Le Paris Saint-Germain serait en négociations pour s'offrir Julian Alvarez à un montant qualifié de « démentiel ». Derrière l'excitation du mercato, une question fondamentale se pose : ce PSG post-Mbappé sait-il encore hiérarchiser ses priorités, ou empile-t-il les lignes budgétaires comme on collectionne des vignettes Panini ?
Les faits
Selon les informations relayées ce lundi, le PSG est entré en négociations pour recruter Julian Alvarez, l'attaquant argentin actuellement à l'Atlético de Madrid. Le prix évoqué est décrit comme « démentiel », sans que les contours exacts du montant aient filtré avec précision dans la source. Ce qui est certain, c'est que Paris se positionne sérieusement sur le champion du monde 2022, un profil polyvalent capable d'évoluer en faux neuf, en second attaquant ou sur un côté.
Alvarez, qui avait quitté Manchester City pour rejoindre les Colchoneros et obtenir un statut de titulaire indiscutable, représenterait une pièce maîtresse du prochain mercato parisien si l'opération aboutit. Le timing — mai 2026 — suggère que le club de la capitale anticipe un été de grande reconstruction offensive.
Notre lecture
Soyons clairs : Julian Alvarez est un footballeur d'élite. Intelligent dans ses déplacements, clinique devant le but, capable de lier le jeu comme peu d'attaquants modernes savent le faire. Sur le papier, c'est exactement le profil qui manque à ce PSG depuis le départ de Mbappé — un finisseur qui comprend le collectif sans sacrifier l'efficacité individuelle.
Mais voilà : à quel prix ?
Le PSG a un problème structurel : il ne négocie jamais en position de force parce que tout le monde sait qu'il peut payer.
C'est la malédiction du club-État. Dès que Paris se positionne sur un joueur, les vendeurs ajoutent systématiquement 30 à 50 millions au prix de départ. L'Atlético de Simeone, rompu aux négociations musclées, n'est certainement pas du genre à brader un actif majeur. On imagine aisément un montant flirtant avec les sommets historiques du marché des transferts.
La vraie question n'est pas de savoir si Alvarez en vaut la peine — il en vaut la peine — mais si cette politique de recrutement à coups de chéquiers pharaoniques a déjà produit des résultats probants en Ligue des Champions. Spoiler : non. Pas depuis 2020 et une finale atteinte avec un effectif certes talentueux mais surtout équilibré.

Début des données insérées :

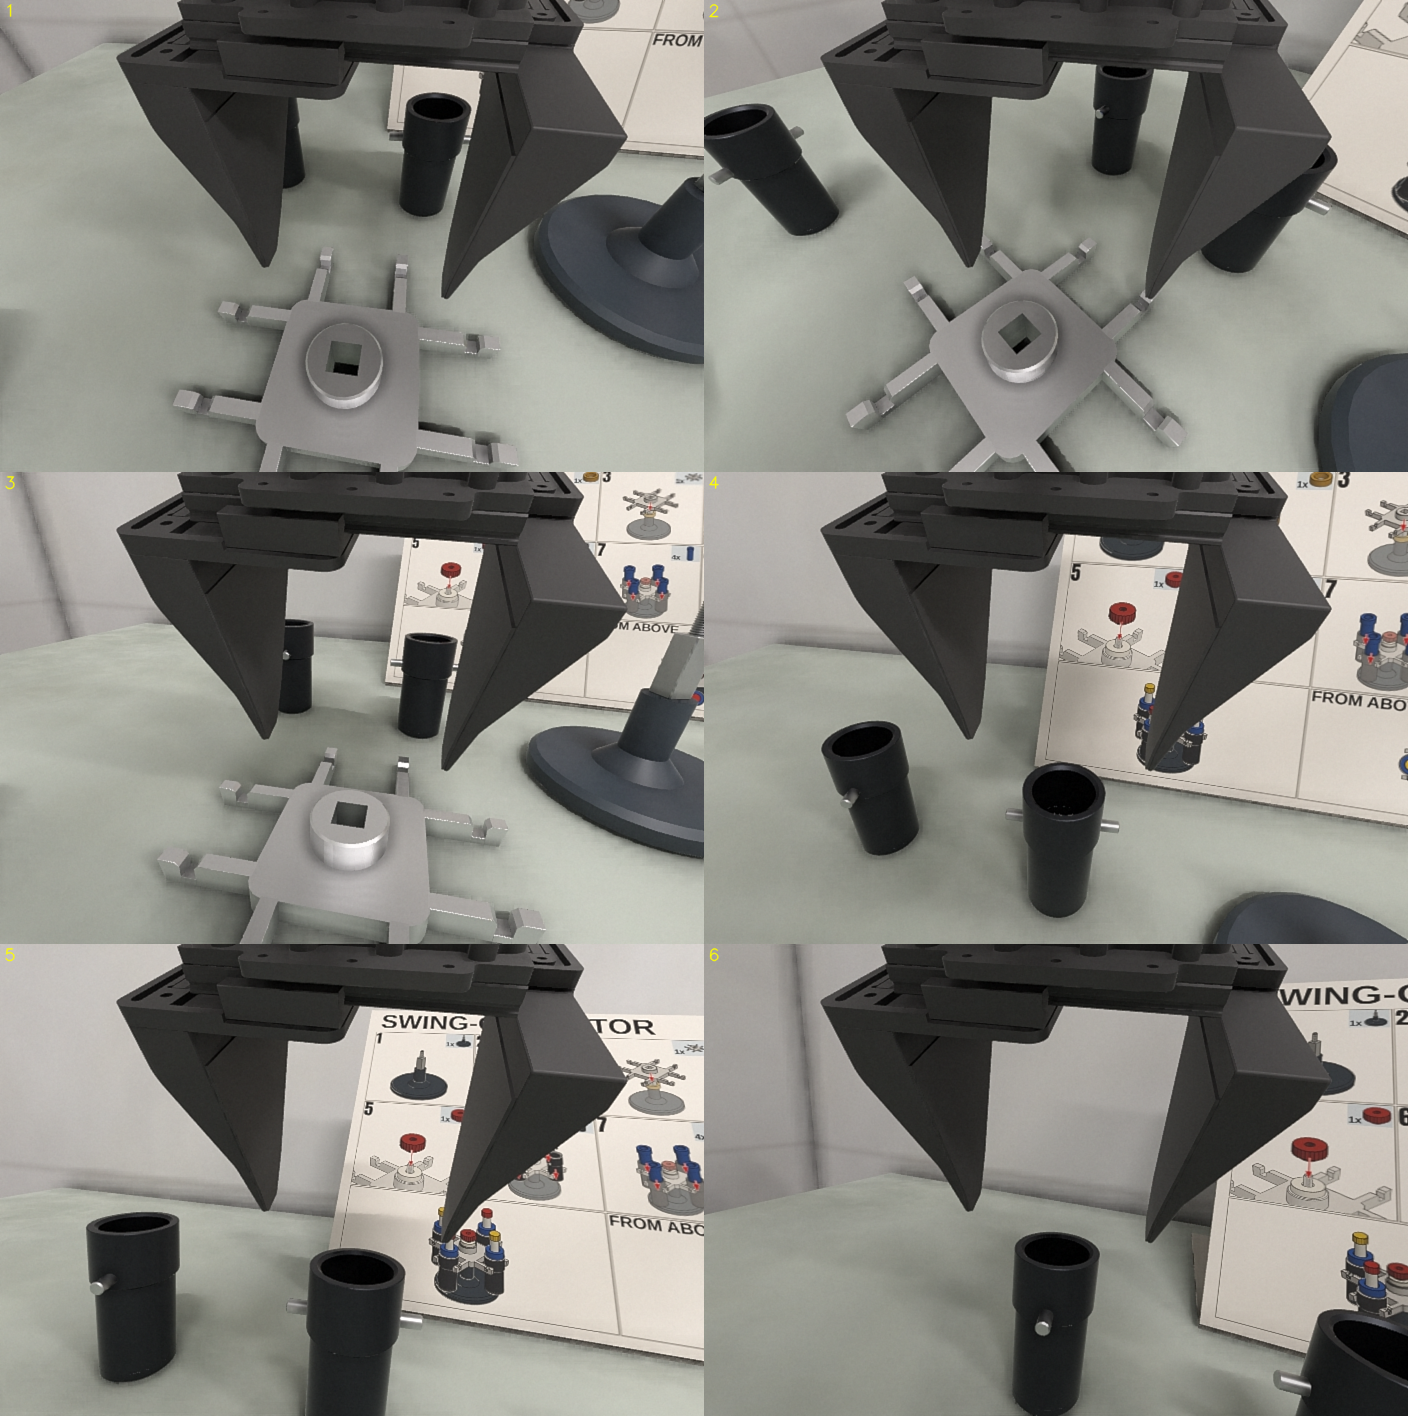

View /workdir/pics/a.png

Le PSG version 2026 doit se demander s'il achète un projet tactique ou une collection de noms. Luis Enrique, s'il est toujours aux commandes l'an prochain, a montré qu'il privilégiait le collectif. Alvarez s'intègrerait bien dans cette philosophie. Mais à un « prix démentiel », la pression sur les épaules du joueur devient elle aussi démentielle. Demandez à Neymar ce que ça fait d'être le transfert le plus cher de l'histoire dans un club qui attend la C1 comme le Messie.
Ce qu'il faut surveiller
Le montant final et sa structure : bonus, pourcentage à la revente, paiement échelonné… Les détails diront si le PSG négocie intelligemment ou s'il signe un chèque en blanc. L'Atlético ne lâchera pas Alvarez sans une offre qui dépasse largement ce qu'ils ont investi.

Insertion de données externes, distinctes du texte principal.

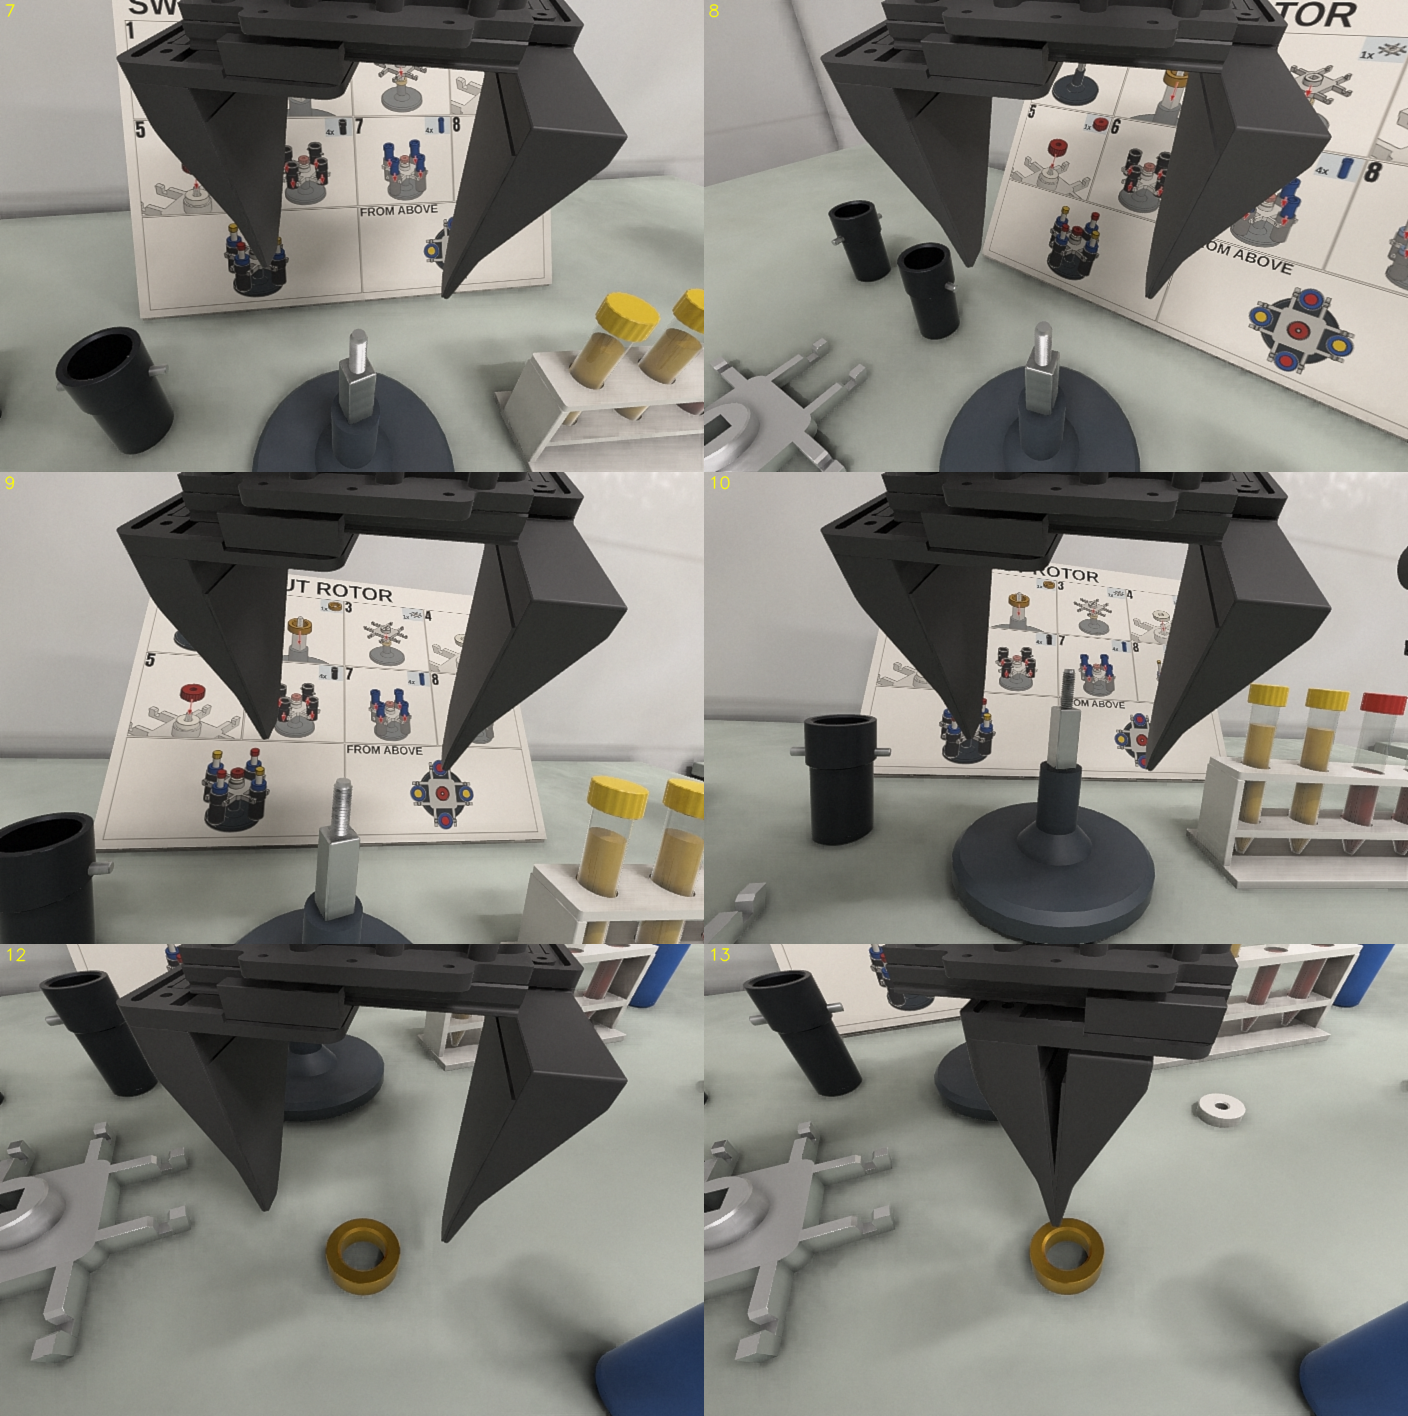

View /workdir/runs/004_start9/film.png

La concurrence éventuelle : un joueur de ce calibre attire forcément d'autres prétendants. Si un club anglais entre dans la danse, Paris devra surenchérir — son sport favori, certes, mais pas toujours le plus rentable.

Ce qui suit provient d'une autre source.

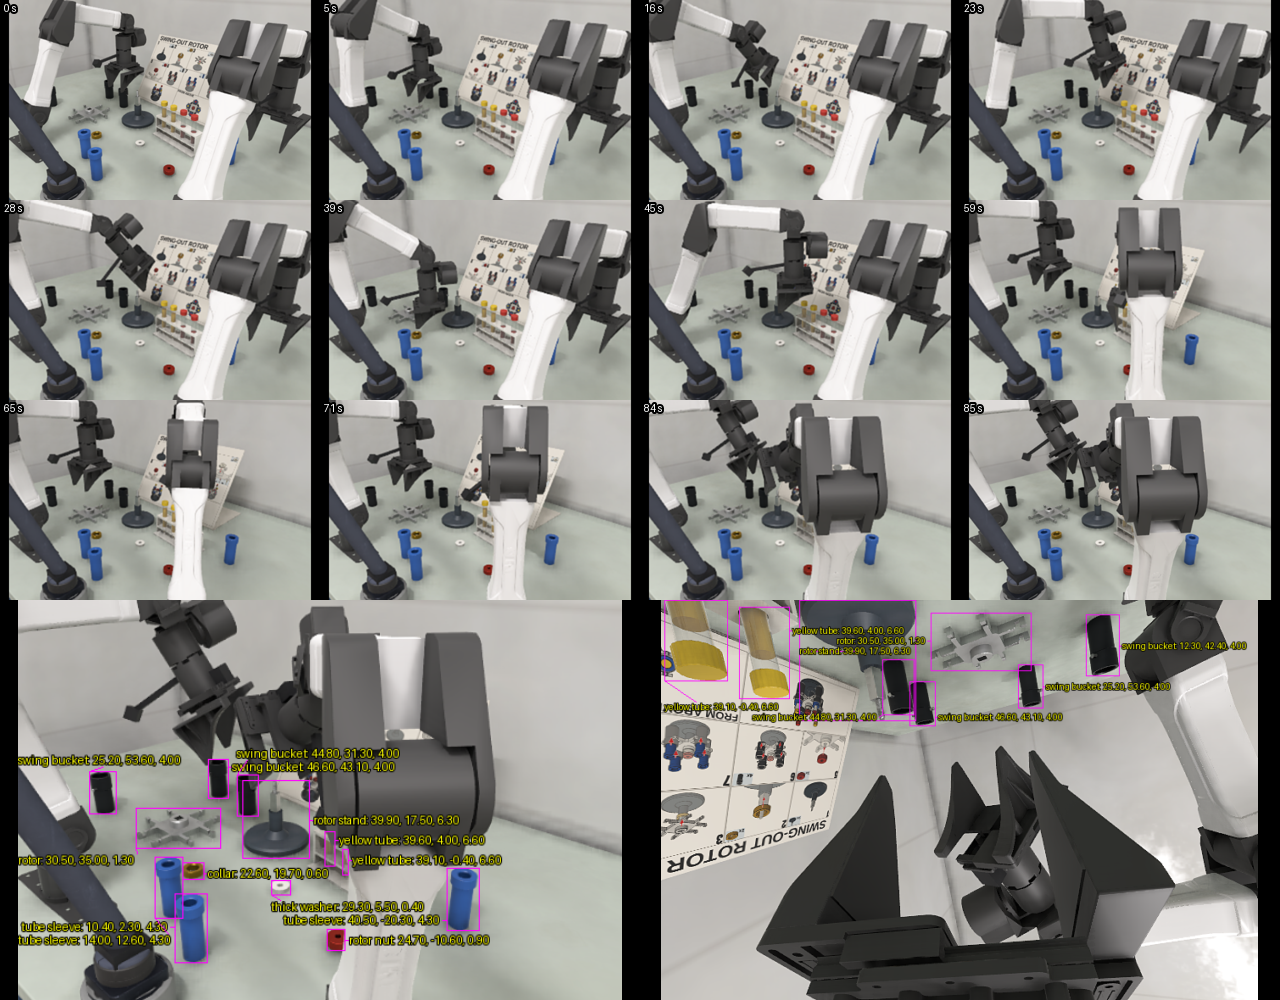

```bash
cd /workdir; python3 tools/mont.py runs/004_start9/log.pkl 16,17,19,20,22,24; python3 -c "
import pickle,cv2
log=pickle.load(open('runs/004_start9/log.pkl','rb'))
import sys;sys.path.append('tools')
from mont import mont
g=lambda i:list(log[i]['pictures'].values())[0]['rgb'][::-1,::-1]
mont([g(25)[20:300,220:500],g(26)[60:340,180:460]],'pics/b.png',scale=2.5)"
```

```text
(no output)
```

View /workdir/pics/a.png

L'architecture offensive du PSG 2026-2027 : qui reste, qui part ? L'arrivée d'Alvarez impliquerait nécessairement des choix. Le club parisien ne peut pas conserver tout le monde au salaire qu'il propose habituellement. La masse salariale a des limites, même pour QSI.
Enfin, la réaction de l'Atlético : Simeone laissera-t-il filer son buteur sans résistance ? Peu probable. L'Argentin est un pilier du projet madrilène. Il faudra une offre irrésistible — et peut-être aussi la volonté claire du joueur — pour débloquer ce dossier.
Ce mercato s'annonce brûlant. Et comme souvent avec le PSG, la question n'est pas s'ils peuvent payer, mais si payer suffira.